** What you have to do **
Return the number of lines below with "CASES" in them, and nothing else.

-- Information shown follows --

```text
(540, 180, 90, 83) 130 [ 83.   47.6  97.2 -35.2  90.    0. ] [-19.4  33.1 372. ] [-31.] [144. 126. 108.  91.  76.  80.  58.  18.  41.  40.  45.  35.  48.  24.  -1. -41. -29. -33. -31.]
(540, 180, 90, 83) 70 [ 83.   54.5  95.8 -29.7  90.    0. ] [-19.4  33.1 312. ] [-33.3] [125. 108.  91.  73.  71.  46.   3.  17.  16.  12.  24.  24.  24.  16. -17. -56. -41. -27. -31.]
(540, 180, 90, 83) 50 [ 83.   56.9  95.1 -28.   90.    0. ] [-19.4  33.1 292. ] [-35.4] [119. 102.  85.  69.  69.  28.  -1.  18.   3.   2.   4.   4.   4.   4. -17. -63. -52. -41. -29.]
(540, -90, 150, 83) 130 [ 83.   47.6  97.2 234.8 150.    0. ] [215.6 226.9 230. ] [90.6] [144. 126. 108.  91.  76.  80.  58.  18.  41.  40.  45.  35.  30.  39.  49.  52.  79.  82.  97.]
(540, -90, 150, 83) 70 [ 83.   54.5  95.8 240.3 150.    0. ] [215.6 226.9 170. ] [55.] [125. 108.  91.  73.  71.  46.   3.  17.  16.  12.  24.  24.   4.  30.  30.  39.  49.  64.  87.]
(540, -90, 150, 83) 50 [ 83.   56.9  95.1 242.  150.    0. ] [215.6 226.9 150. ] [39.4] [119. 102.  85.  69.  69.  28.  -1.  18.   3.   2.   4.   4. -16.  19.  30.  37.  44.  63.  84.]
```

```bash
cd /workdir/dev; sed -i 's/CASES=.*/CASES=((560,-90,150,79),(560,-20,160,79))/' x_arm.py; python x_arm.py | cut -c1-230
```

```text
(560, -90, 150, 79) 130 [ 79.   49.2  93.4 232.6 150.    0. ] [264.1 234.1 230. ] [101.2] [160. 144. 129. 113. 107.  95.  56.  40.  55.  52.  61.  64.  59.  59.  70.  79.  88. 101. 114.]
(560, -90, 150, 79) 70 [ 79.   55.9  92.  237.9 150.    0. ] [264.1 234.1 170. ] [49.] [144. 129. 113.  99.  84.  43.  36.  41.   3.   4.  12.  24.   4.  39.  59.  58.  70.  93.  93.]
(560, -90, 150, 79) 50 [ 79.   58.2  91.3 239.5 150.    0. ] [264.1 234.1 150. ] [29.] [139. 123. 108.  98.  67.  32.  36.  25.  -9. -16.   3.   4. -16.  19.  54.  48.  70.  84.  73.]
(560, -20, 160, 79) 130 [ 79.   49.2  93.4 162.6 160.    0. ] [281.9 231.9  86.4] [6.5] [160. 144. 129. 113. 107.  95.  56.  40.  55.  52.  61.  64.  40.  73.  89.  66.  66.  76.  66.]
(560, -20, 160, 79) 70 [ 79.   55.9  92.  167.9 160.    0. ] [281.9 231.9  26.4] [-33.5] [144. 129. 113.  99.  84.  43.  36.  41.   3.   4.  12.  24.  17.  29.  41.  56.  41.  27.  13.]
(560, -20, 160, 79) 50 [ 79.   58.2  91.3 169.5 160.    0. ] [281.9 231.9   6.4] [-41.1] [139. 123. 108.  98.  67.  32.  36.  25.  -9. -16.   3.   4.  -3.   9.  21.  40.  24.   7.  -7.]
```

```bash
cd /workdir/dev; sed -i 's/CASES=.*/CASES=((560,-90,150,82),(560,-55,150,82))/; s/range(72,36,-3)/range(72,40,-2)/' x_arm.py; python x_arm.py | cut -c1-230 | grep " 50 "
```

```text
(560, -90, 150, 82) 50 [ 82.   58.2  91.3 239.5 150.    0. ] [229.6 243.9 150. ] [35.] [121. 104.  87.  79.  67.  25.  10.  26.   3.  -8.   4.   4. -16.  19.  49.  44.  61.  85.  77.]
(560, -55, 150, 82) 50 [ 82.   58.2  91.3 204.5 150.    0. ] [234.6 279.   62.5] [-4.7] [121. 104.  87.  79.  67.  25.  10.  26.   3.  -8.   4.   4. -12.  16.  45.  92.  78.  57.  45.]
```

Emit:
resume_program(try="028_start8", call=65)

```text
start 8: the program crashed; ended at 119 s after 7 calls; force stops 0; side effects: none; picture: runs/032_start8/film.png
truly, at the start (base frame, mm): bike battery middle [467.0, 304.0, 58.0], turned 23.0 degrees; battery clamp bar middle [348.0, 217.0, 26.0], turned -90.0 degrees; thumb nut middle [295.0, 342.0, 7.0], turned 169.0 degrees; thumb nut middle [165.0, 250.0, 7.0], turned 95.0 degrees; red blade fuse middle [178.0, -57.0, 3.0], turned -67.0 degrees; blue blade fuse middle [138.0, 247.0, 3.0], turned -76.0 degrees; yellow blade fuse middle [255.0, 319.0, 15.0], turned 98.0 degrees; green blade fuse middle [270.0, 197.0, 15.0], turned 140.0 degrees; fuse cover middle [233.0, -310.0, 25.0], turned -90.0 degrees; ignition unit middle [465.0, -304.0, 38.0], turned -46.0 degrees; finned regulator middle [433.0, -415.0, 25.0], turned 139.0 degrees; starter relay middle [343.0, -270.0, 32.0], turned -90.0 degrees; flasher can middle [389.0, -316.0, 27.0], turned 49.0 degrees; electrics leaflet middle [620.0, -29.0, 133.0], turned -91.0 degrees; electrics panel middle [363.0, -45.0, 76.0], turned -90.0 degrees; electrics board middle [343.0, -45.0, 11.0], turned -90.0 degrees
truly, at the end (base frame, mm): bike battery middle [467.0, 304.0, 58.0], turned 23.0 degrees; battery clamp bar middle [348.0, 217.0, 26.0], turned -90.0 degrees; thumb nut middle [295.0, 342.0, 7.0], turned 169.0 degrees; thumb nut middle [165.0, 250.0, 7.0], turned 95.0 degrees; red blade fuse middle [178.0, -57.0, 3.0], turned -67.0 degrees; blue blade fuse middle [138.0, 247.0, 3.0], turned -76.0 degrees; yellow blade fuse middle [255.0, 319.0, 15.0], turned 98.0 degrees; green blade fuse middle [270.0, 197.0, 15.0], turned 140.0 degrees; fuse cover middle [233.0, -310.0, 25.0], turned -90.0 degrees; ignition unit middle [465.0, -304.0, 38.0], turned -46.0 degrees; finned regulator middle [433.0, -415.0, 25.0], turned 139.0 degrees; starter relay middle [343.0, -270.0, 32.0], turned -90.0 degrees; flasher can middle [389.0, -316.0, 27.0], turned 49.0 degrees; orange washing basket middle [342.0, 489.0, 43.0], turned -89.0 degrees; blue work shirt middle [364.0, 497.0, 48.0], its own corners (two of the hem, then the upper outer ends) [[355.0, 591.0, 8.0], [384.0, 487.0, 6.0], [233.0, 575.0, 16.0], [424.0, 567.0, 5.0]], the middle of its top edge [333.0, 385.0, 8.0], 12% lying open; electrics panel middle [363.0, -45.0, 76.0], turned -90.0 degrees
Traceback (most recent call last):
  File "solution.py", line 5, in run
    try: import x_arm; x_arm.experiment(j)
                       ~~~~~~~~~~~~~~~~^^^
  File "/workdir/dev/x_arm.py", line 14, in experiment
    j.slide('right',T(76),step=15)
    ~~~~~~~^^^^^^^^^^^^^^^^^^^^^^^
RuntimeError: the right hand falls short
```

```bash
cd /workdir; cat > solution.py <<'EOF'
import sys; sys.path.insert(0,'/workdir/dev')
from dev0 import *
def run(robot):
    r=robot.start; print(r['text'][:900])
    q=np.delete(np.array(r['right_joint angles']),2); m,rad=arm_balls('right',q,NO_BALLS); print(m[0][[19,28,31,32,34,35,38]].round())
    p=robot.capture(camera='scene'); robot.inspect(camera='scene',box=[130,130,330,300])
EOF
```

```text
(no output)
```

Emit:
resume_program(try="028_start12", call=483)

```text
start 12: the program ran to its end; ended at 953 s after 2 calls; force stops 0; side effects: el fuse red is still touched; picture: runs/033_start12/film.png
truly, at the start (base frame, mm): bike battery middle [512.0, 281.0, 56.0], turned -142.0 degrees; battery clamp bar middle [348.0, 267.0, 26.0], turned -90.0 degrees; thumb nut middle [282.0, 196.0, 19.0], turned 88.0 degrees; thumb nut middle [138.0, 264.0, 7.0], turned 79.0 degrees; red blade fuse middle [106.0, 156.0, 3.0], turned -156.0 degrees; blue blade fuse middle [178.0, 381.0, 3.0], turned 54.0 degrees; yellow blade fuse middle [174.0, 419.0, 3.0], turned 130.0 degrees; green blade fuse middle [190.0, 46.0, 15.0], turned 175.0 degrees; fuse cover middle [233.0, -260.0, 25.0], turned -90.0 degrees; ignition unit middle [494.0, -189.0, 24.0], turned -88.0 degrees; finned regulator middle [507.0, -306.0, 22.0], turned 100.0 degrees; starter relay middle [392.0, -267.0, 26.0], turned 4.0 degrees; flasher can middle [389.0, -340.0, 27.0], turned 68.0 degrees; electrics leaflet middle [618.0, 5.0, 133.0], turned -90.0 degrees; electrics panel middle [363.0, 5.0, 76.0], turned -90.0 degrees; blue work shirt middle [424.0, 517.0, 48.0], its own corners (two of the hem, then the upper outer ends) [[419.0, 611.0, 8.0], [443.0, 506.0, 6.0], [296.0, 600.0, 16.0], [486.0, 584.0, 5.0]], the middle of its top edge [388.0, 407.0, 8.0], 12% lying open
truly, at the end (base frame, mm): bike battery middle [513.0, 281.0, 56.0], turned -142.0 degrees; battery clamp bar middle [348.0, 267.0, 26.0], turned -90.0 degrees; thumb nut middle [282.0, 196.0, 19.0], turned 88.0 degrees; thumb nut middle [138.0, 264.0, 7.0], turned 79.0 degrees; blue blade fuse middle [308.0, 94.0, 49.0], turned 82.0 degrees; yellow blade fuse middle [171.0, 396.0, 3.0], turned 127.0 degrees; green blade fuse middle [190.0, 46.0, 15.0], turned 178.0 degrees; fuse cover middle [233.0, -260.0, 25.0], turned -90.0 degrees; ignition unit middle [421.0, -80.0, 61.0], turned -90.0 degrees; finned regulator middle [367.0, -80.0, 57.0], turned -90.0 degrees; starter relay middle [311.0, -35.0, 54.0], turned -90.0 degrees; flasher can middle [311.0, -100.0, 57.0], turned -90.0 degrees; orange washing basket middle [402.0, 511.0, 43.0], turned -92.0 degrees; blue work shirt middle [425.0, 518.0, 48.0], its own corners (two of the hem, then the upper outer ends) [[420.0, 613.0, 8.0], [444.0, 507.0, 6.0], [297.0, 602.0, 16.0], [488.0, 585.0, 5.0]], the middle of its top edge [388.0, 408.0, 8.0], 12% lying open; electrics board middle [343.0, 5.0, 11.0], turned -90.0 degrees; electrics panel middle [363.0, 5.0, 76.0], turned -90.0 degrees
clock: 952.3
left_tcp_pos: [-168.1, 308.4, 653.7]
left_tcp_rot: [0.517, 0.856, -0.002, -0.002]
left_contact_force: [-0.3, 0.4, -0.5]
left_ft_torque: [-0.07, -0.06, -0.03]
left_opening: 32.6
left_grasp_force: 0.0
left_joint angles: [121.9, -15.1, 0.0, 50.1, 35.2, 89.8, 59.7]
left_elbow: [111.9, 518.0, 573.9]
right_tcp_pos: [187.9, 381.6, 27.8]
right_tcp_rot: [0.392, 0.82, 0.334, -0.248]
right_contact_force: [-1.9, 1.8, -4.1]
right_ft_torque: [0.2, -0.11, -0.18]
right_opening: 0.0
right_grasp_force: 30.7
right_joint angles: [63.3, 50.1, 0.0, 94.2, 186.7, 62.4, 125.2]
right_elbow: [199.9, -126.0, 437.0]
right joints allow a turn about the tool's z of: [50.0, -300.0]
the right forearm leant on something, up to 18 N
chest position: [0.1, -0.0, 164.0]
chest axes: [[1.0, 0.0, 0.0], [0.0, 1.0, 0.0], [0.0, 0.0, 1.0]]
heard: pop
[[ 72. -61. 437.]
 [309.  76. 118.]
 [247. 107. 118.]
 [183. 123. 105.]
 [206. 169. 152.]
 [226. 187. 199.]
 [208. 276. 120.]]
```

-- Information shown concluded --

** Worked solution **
2